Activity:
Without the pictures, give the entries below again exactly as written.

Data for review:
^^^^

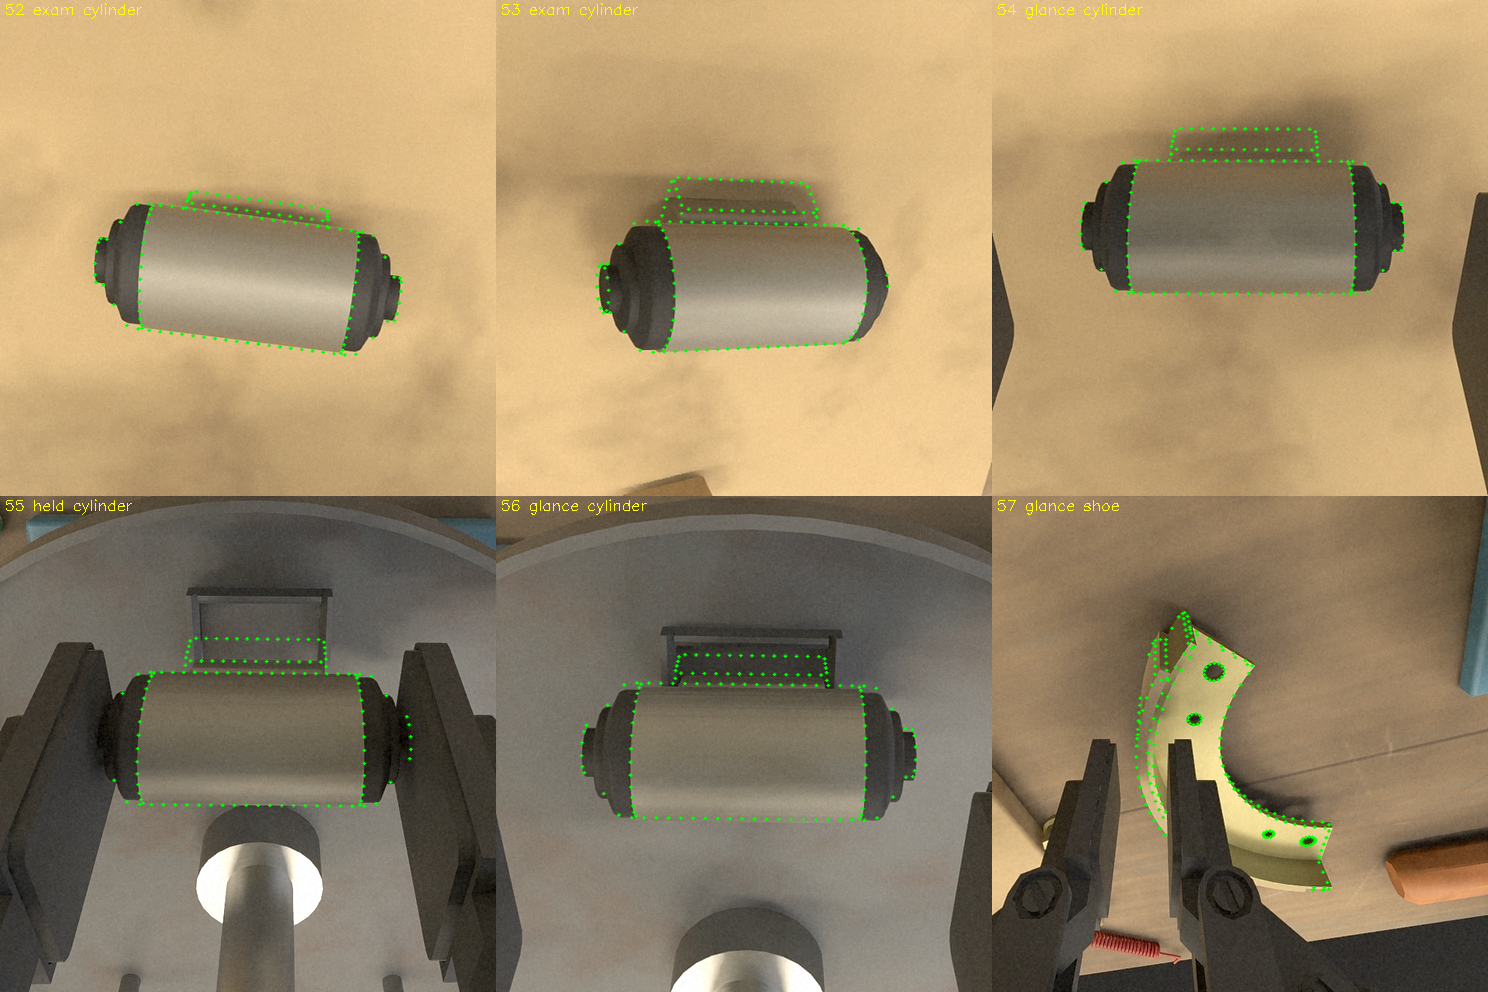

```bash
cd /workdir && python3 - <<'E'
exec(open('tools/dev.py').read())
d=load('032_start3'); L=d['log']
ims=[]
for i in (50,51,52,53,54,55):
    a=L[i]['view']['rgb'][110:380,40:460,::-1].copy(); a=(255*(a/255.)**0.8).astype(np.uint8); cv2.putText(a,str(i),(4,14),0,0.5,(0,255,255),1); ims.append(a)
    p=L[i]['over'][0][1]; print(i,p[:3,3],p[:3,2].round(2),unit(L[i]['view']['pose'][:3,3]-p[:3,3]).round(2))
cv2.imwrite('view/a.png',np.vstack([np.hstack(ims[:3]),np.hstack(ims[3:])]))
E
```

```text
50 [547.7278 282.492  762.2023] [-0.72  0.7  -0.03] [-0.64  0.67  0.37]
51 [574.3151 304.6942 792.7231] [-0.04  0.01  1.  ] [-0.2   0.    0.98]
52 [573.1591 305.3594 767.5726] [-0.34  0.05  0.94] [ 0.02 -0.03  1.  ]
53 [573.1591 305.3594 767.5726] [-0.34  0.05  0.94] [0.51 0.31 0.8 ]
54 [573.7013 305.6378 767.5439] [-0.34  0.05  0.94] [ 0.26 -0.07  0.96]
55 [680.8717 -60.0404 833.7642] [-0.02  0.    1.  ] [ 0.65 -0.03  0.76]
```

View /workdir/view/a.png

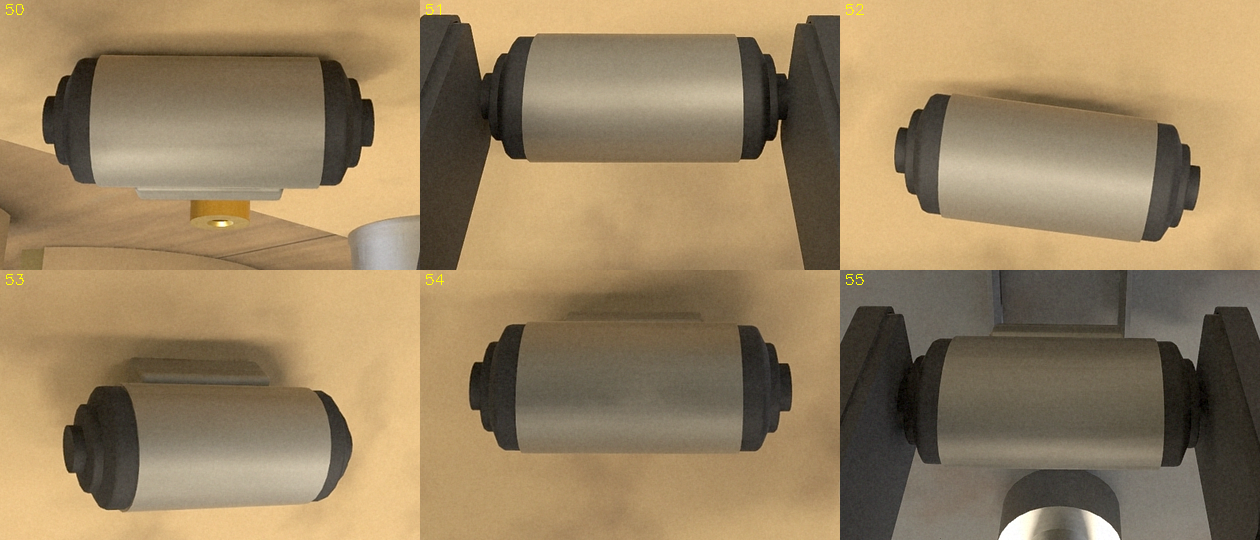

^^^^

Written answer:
```bash
cd /workdir && python3 - <<'E'
exec(open('tools/dev.py').read())
d=load('032_start3'); L=d['log']
ims=[]
for i in (50,51,52,53,54,55):
    a=L[i]['view']['rgb'][110:380,40:460,::-1].copy(); a=(255*(a/255.)**0.8).astype(np.uint8); cv2.putText(a,str(i),(4,14),0,0.5,(0,255,255),1); ims.append(a)
    p=L[i]['over'][0][1]; print(i,p[:3,3],p[:3,2].round(2),unit(L[i]['view']['pose'][:3,3]-p[:3,3]).round(2))
cv2.imwrite('view/a.png',np.vstack([np.hstack(ims[:3]),np.hstack(ims[3:])]))
E
```

```text
50 [547.7278 282.492  762.2023] [-0.72  0.7  -0.03] [-0.64  0.67  0.37]
51 [574.3151 304.6942 792.7231] [-0.04  0.01  1.  ] [-0.2   0.    0.98]
52 [573.1591 305.3594 767.5726] [-0.34  0.05  0.94] [ 0.02 -0.03  1.  ]
53 [573.1591 305.3594 767.5726] [-0.34  0.05  0.94] [0.51 0.31 0.8 ]
54 [573.7013 305.6378 767.5439] [-0.34  0.05  0.94] [ 0.26 -0.07  0.96]
55 [680.8717 -60.0404 833.7642] [-0.02  0.    1.  ] [ 0.65 -0.03  0.76]
```

View /workdir/view/a.png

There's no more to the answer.